山田優&小栗旬の極秘挙式、沖縄そばのランチが披露宴!? 驚愕の“スクープ撮”


「女性セブン」10月18日号(小学館)

下世話、醜聞、スキャンダル――。長く女性の”欲望”に応えてきた女性週刊誌を、伝説のスキャンダル雑誌「噂の真相」の元デスク神林広恵が、ぶった斬る!

第146回(10/5~9発売号より)

 今週なぜか「女性自身」(光文社)は合併号休みである。「自身」は正月やGWでもないのに一誌だけ合併号ということが多い。今日も間違えて先週号を買いそうになった。面倒くさいので止めて欲しいが、「自身」に切実な都合があるらしい。なんでも印刷費削減のため年間500冊しか出せない契約なのだとか。その辻褄を合わせるため変な時期に合併号が出る。ちょっと悲しい。
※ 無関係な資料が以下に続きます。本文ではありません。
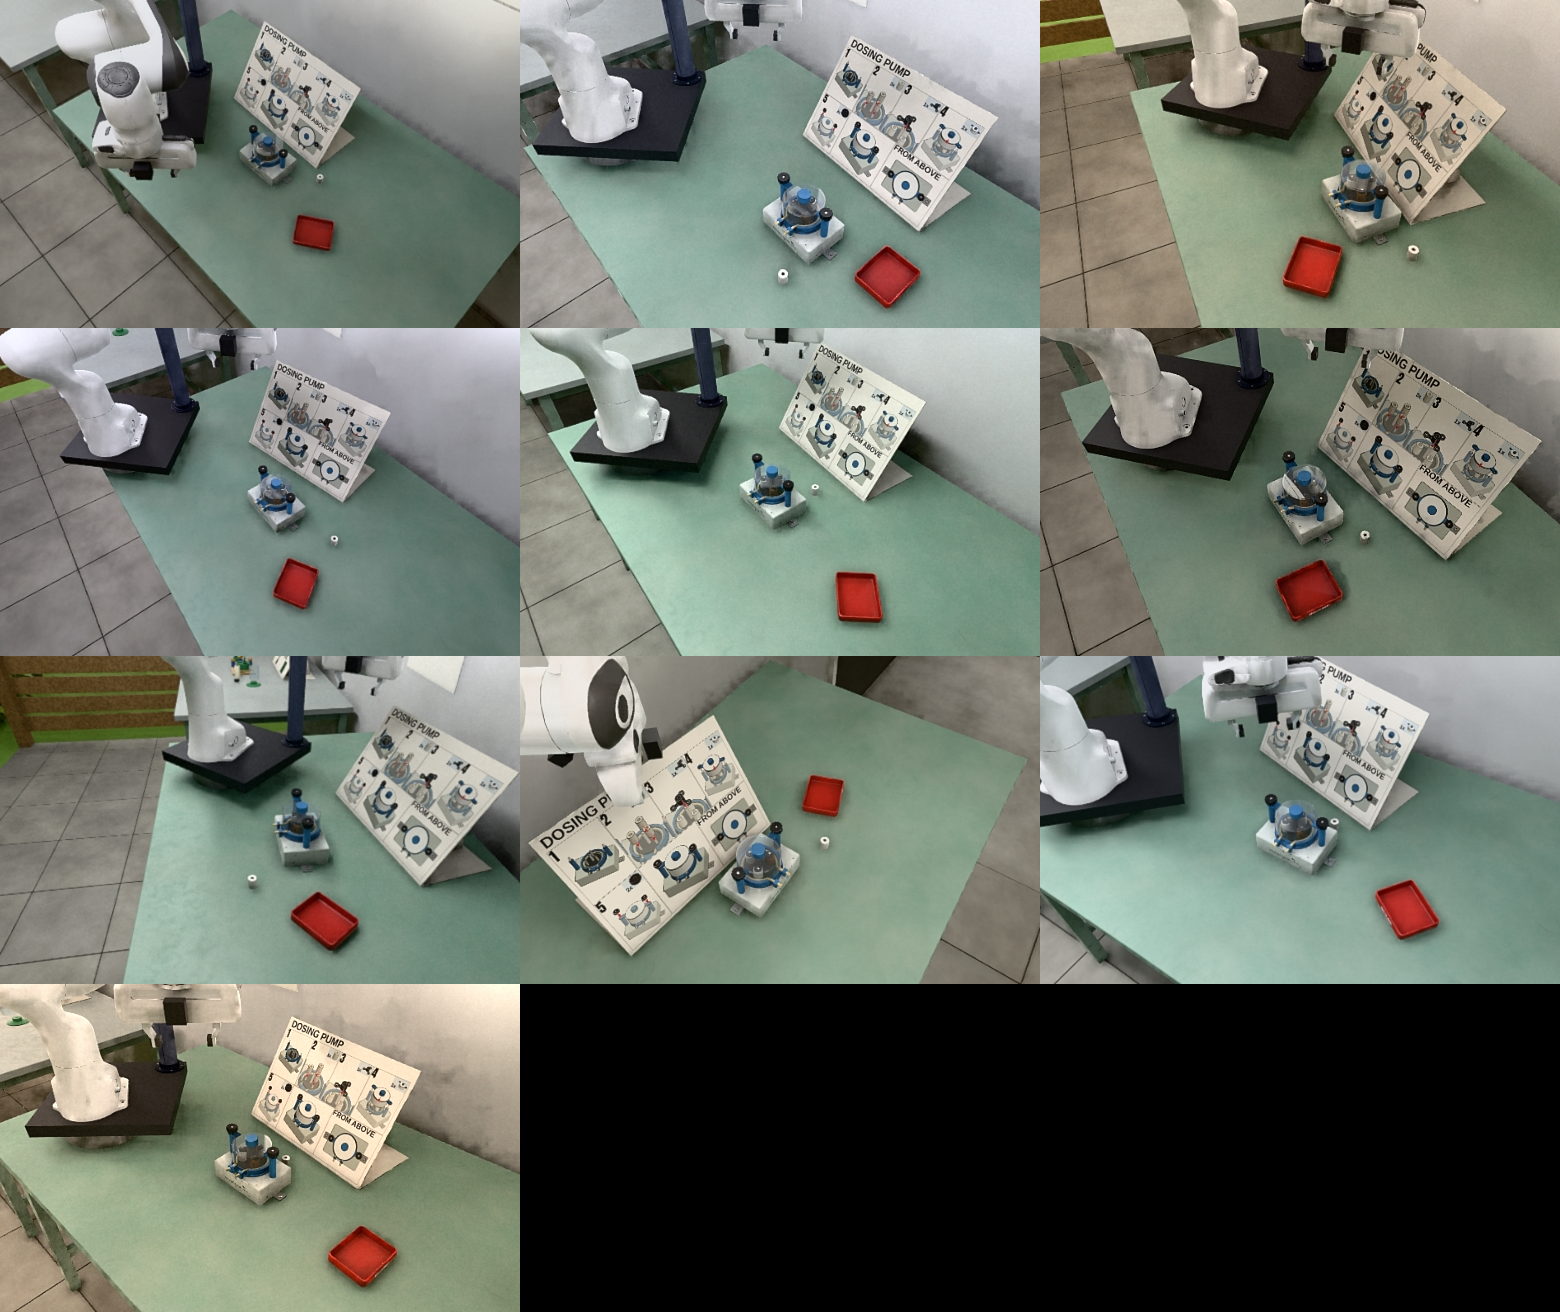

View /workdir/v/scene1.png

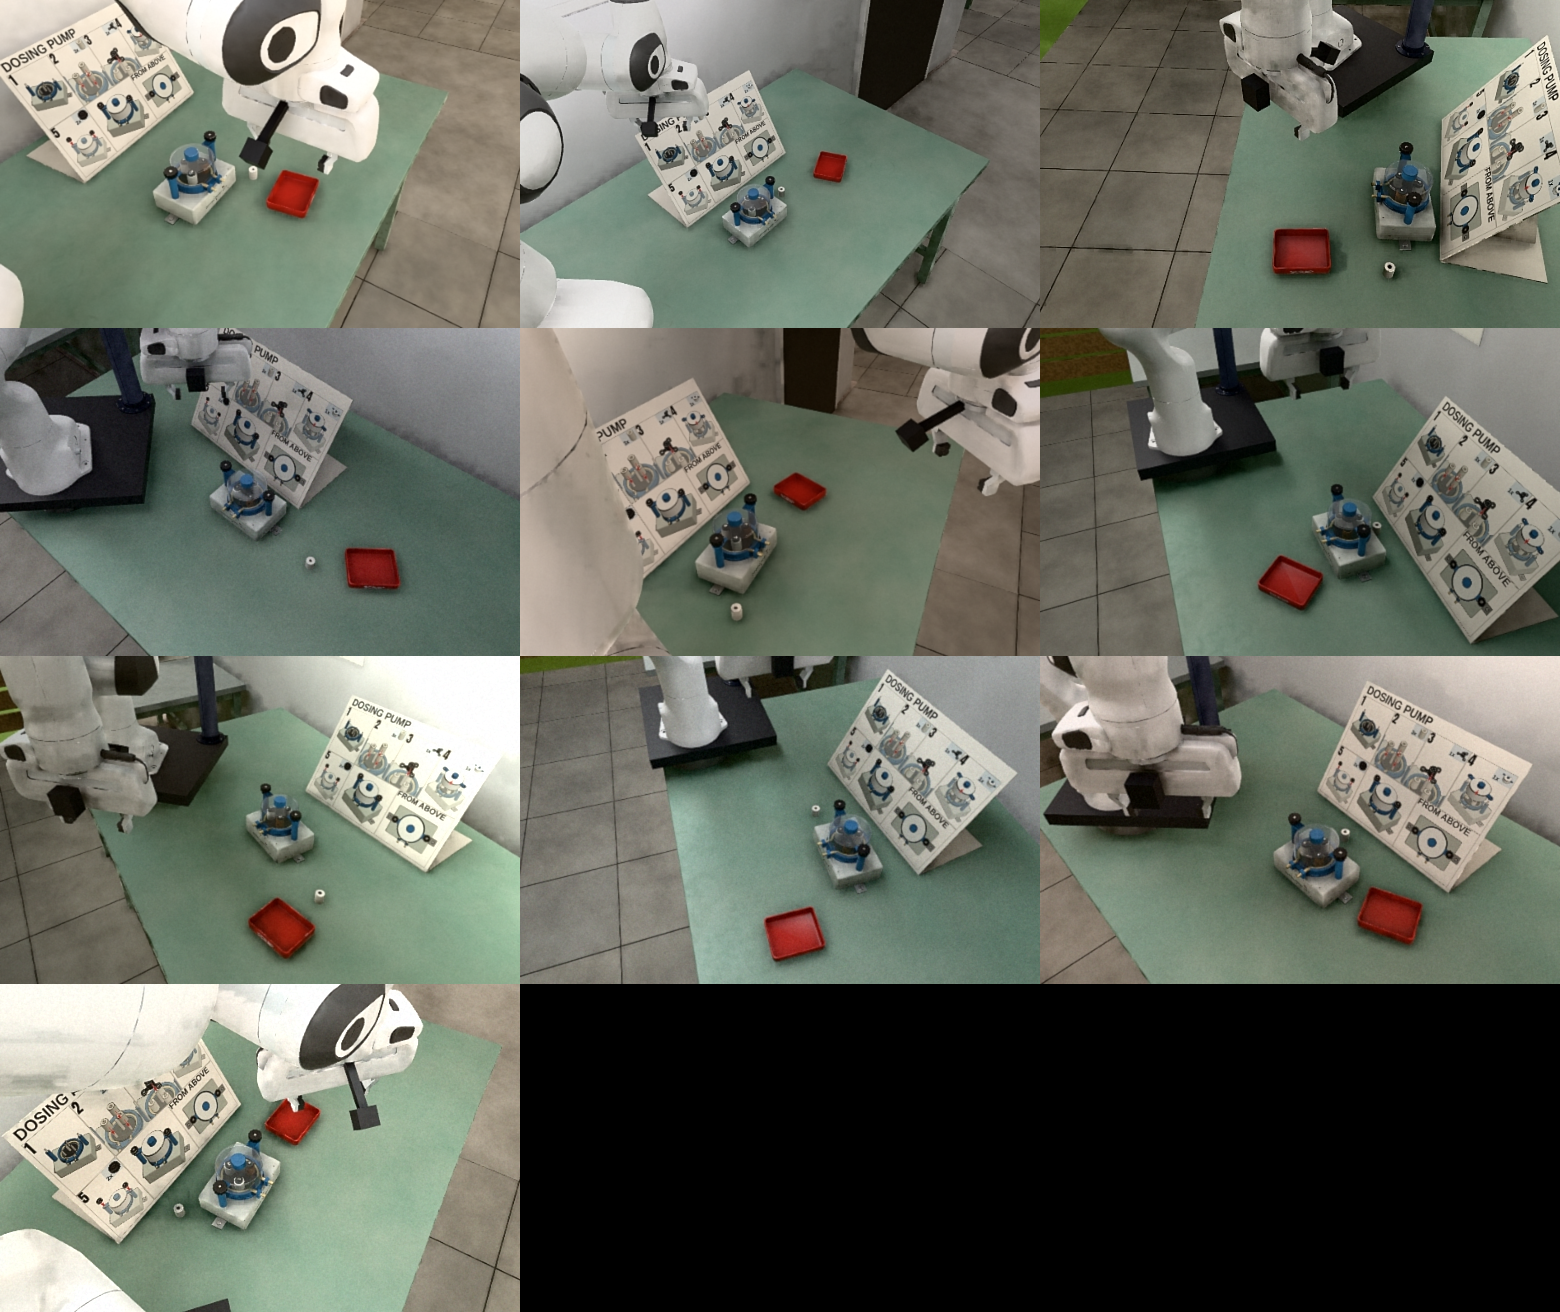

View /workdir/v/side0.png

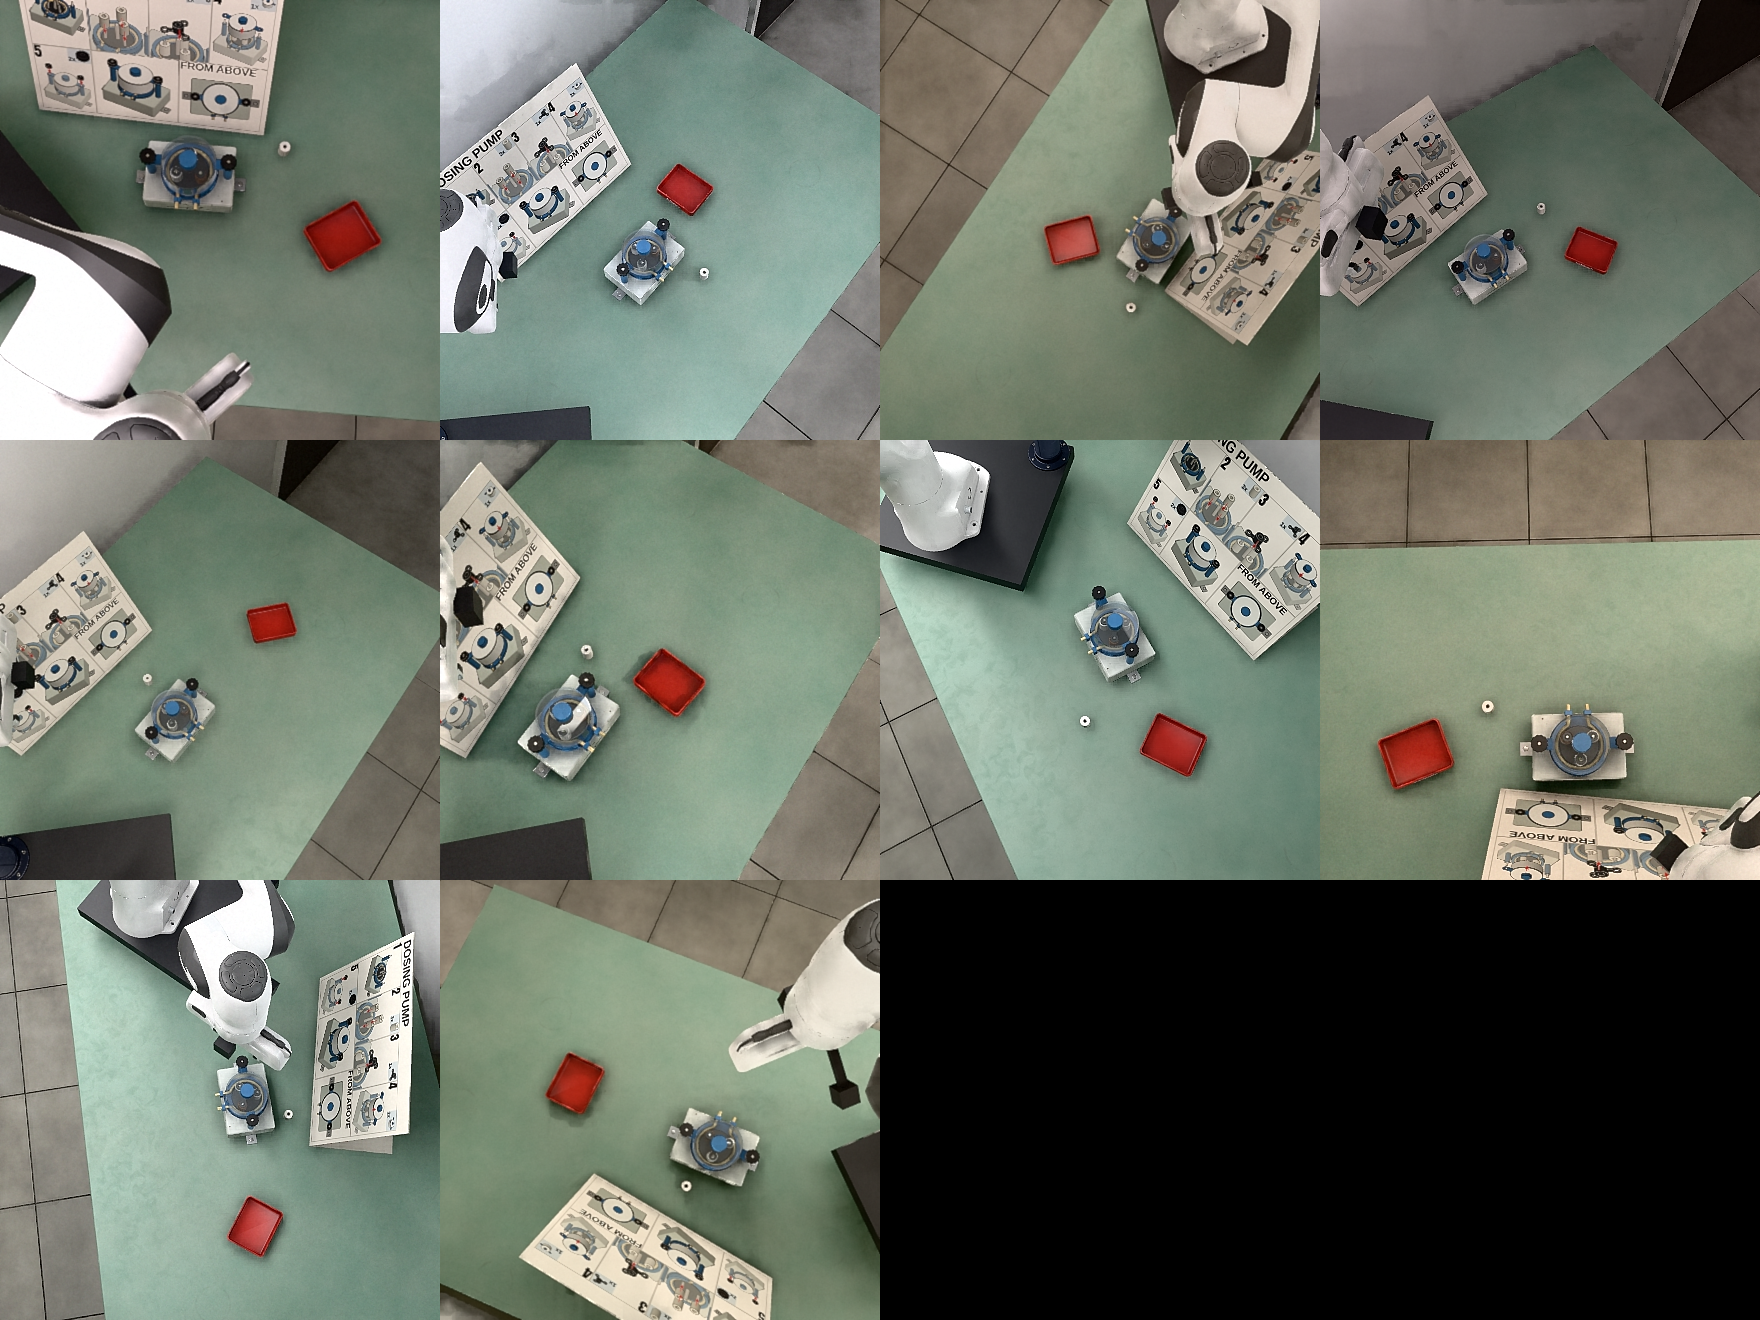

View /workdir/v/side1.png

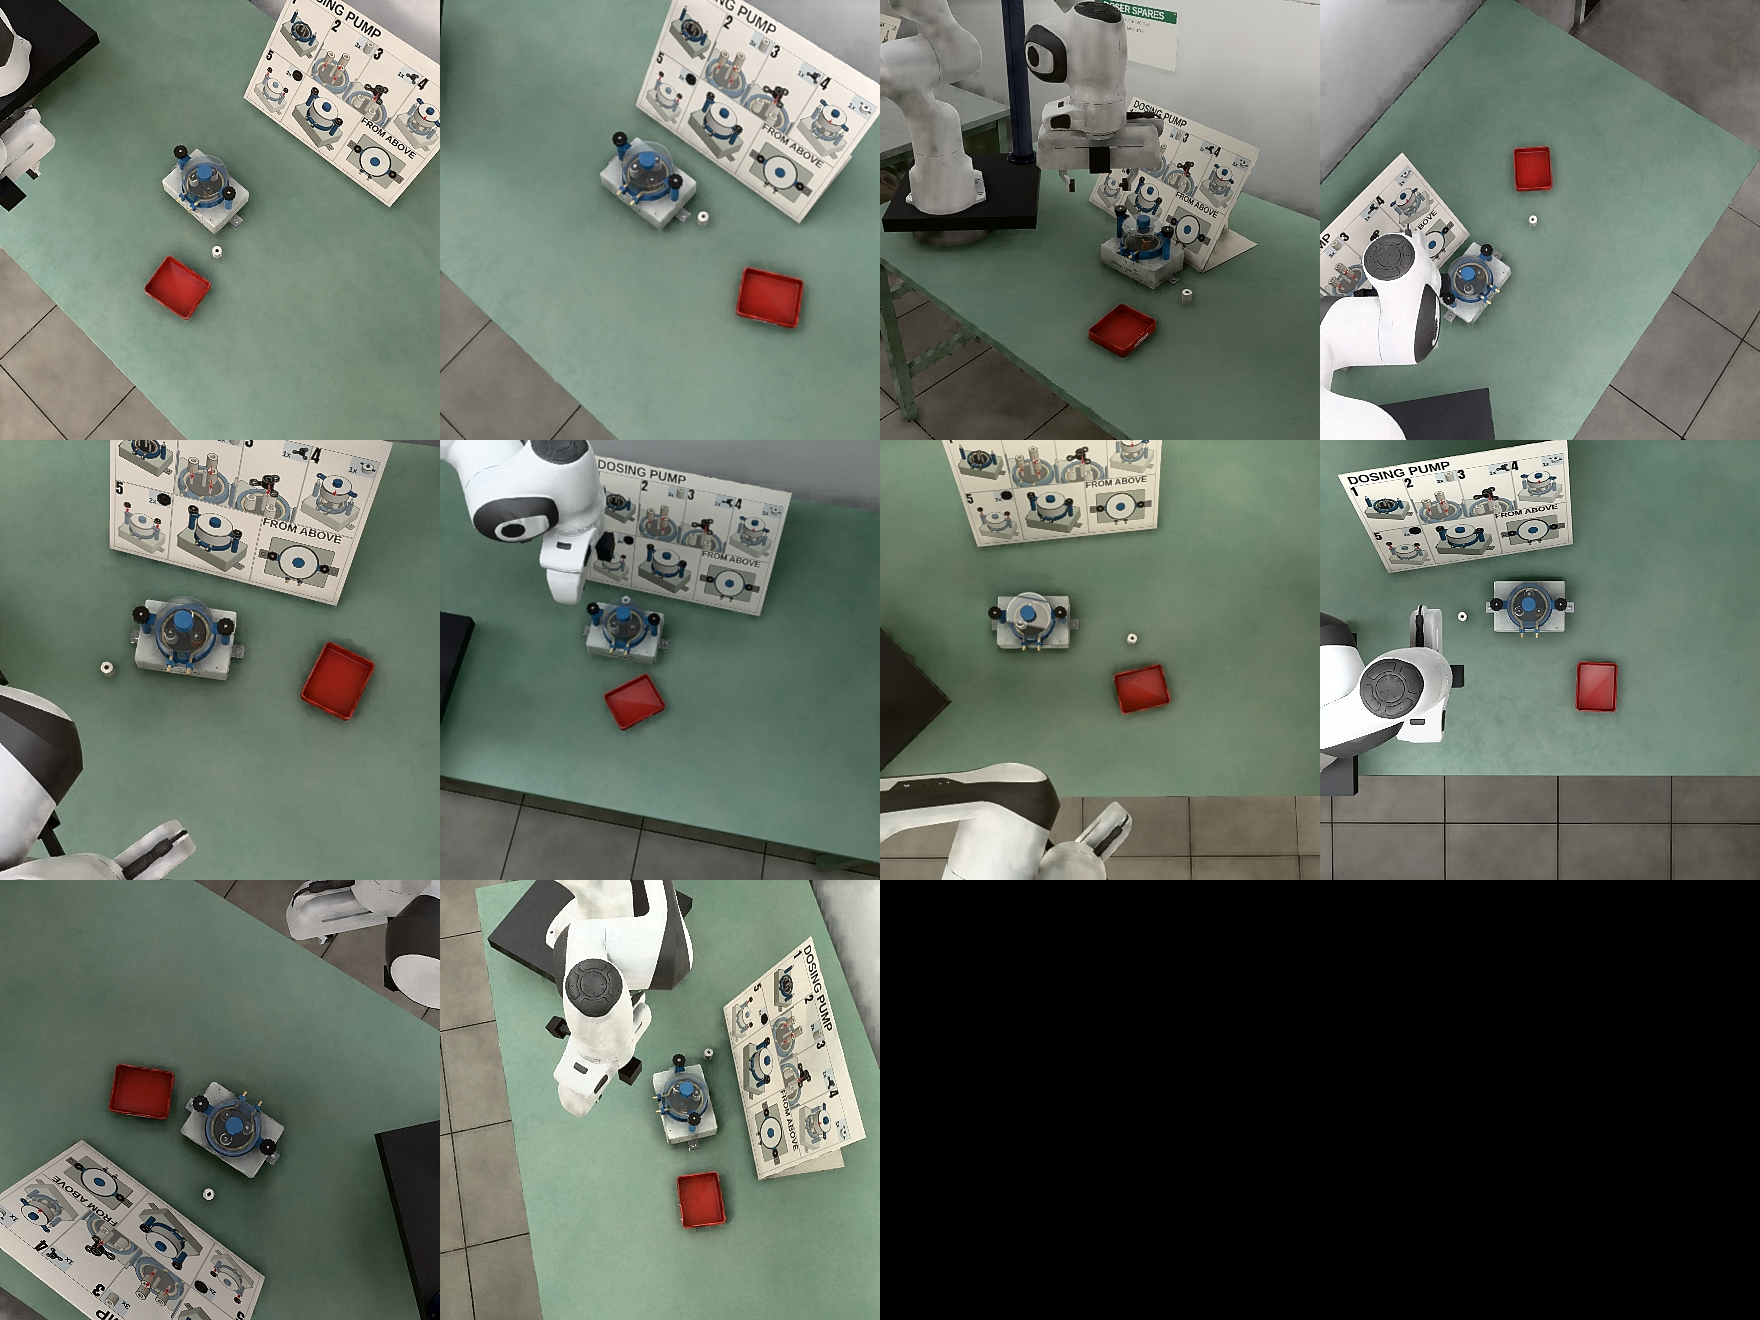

1位 「披露宴スクープ撮! 山田優 小栗旬『結婚式するまでは』入籍から半年決死の女心」(「女性セブン」10月18日号)
2位「大丈夫なのか!? 青森県 大間原発 建設予定地と津軽海峡に2つの活断層」(「週刊女性」10月23日号)
3位「真紀子とトイレの『秘密』」(「週刊女性」10月16日号)
同位「安倍晋三自民党総裁『トイレ30分に1回』克服宣言に噴き出した『あの難病は完治してない!』(「女性セブン」10月18日号)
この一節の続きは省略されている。